The patent notes that trendsetter status/notifications can be shared at the user’s discretion or if it aligns with the objectives of the content provider.
Notifications can also integrate with additional information on content consumption history to tell “Erin” other videos she should watch.
Further components address the integration of predictive functionalities – suggesting that ongoing identification and notification of trendsetters could ultimately help content providers predict or infer which ones will ultimately become viral.
Microsoft Patent: Expert Detection in Social Networks
Microsoft’s patent 20170249388 focuses exclusively on recognizing and classifying experts for their subject-matter expertise based on their online activity.
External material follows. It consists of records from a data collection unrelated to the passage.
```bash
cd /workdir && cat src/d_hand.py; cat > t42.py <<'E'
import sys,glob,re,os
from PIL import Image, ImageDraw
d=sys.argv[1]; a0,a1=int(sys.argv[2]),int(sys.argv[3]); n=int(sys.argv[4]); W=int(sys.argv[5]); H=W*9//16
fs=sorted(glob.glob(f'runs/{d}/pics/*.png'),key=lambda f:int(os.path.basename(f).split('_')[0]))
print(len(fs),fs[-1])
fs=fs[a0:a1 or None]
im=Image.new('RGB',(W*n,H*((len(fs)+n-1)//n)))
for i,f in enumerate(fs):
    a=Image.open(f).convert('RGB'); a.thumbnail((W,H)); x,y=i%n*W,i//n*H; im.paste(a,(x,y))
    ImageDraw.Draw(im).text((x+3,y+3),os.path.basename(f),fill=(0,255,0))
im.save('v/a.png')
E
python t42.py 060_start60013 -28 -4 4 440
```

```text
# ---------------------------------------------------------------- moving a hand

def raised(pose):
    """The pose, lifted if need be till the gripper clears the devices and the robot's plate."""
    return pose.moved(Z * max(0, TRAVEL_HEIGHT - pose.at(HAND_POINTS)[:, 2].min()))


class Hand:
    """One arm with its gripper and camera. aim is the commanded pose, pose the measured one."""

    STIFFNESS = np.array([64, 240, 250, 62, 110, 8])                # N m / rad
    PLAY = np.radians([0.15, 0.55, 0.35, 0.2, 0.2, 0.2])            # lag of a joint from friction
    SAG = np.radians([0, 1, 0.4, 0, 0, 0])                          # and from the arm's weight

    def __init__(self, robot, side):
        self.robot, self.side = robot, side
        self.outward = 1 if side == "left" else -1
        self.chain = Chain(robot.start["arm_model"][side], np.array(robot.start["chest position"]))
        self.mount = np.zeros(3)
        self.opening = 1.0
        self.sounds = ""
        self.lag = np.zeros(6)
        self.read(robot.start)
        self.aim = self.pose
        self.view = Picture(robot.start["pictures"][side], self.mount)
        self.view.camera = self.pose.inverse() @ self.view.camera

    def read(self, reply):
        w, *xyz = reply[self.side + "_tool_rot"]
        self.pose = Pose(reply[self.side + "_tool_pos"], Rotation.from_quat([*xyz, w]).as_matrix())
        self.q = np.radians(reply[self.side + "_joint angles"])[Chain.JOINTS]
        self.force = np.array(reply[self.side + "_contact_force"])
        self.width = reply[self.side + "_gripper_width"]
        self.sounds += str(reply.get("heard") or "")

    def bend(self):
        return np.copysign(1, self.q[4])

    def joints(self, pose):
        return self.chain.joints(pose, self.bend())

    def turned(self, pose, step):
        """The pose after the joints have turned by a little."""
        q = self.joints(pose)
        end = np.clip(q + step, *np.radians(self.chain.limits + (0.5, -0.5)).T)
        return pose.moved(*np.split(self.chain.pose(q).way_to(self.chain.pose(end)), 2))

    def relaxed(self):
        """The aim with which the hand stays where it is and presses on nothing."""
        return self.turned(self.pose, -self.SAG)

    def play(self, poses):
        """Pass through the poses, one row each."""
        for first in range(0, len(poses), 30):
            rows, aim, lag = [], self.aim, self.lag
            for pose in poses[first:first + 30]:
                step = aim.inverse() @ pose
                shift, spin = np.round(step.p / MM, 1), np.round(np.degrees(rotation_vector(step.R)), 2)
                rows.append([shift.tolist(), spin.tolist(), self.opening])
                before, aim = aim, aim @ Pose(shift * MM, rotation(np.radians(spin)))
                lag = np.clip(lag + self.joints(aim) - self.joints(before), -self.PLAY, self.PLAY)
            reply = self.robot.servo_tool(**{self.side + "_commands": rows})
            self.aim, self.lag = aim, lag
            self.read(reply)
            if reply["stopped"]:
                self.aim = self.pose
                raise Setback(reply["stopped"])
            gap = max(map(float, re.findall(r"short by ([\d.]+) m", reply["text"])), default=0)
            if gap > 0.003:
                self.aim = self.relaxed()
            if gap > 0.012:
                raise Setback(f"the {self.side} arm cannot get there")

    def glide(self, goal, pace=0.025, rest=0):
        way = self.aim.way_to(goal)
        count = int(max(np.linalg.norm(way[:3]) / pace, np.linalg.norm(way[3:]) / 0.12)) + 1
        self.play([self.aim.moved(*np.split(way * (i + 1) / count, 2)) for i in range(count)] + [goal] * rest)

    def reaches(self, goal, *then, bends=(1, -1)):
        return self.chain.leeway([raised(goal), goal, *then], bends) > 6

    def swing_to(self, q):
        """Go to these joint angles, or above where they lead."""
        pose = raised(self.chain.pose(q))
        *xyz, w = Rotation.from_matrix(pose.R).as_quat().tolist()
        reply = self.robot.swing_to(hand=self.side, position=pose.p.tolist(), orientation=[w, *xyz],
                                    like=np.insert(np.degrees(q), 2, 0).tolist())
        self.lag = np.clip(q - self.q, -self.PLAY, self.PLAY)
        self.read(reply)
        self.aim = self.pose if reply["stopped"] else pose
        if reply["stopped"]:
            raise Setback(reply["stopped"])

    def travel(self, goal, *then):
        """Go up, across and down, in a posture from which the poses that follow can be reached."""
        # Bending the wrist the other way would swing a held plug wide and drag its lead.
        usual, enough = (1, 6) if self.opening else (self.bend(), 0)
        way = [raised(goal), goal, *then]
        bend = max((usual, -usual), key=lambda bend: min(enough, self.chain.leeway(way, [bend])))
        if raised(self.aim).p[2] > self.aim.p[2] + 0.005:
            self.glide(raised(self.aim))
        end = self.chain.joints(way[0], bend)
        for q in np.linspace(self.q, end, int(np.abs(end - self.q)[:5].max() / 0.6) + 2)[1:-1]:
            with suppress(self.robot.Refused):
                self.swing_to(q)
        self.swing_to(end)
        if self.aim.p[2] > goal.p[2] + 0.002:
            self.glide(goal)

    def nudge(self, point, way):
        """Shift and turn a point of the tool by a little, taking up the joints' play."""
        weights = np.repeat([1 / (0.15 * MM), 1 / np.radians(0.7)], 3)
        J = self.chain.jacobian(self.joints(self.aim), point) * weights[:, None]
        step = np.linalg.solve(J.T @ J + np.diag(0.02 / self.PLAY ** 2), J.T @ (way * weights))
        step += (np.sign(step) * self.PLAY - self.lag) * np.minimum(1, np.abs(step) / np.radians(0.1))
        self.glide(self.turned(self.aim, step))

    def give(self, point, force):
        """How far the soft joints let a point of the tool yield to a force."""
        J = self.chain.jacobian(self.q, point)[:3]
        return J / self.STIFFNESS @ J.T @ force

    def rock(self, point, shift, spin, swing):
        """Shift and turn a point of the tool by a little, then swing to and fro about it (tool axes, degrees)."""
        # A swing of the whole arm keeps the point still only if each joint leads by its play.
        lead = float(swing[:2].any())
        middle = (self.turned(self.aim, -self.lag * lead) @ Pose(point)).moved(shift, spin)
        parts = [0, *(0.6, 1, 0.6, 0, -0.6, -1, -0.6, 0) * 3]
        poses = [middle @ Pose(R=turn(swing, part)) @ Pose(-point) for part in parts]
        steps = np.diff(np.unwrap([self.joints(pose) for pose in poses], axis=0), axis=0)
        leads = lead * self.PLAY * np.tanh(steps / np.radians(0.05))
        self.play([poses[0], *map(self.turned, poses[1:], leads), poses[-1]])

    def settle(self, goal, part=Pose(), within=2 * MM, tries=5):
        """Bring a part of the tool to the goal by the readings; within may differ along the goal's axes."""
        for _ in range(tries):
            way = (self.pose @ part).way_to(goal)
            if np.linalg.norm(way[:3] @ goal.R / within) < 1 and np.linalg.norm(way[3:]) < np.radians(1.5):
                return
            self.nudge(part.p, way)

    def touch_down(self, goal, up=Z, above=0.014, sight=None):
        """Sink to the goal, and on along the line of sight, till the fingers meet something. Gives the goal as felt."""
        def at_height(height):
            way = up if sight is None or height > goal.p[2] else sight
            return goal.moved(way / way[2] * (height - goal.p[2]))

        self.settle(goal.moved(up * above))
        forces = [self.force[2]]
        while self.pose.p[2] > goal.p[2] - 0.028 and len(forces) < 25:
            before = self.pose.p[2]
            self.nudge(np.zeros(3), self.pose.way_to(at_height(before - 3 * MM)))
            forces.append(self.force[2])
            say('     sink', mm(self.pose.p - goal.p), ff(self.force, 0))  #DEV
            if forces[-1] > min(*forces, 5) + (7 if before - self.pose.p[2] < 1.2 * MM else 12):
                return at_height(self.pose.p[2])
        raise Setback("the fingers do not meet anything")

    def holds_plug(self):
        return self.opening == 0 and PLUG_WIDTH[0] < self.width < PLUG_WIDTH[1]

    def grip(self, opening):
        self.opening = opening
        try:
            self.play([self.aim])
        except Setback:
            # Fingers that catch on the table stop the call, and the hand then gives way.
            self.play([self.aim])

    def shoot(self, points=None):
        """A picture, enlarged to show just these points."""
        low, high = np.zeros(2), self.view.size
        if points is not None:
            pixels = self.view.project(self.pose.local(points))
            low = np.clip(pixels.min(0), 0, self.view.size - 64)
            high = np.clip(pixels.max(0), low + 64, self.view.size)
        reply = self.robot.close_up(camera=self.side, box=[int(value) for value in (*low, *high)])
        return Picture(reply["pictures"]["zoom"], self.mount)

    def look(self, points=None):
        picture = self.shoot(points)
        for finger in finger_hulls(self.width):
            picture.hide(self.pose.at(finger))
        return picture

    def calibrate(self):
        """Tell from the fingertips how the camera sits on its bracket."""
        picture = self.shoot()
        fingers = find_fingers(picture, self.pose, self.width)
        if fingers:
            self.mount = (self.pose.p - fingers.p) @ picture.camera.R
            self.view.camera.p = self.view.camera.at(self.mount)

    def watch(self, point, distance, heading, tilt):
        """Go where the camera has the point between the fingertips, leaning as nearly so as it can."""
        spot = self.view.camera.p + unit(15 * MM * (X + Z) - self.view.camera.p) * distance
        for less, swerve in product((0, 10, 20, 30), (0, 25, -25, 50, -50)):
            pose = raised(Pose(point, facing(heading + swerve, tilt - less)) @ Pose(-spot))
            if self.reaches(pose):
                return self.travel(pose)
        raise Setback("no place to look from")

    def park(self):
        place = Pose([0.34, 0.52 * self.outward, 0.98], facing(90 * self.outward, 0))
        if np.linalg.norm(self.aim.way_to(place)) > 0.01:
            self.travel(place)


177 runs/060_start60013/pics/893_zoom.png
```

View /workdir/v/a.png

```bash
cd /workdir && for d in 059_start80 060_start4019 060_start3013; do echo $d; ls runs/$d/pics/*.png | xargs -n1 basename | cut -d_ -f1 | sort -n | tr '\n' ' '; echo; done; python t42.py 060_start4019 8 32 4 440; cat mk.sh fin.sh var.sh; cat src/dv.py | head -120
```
It notes that social media has made individuals’ niche expertise far more valuable than in prior eras – making it crucial to ID experts with “high recall and high precision.”
In the patent, Microsoft outlines a system that collects and clusters linked topics to differentiate them, detect the type of content, and then process the domain of expertise it falls under.
Microsoft envisions the process as looking like the figure above, noting that the technology “may be applicable to any social network structure and should, therefore, work on any software that supports such user structure (e.g., Twitter, Facebook, email, etc.).”
Using the above structure, the expert detection process would:
- Identify the expertise of a person or entity by analyzing online activity and then categorizing their expertise (or lack thereof) on a given set of topics
- Create profiles that may include shared links, activity timelines, and so on, which are then configured to be searchable so users can be identified based on a granular understanding of their areas of expertise
- Enable users to browse and search for expertise data via the “expert interfaces”
Based on the diagrams in the patent, the system appears to show expertise categories starting broad during the search process, then drilling down into more granular subject matter areas.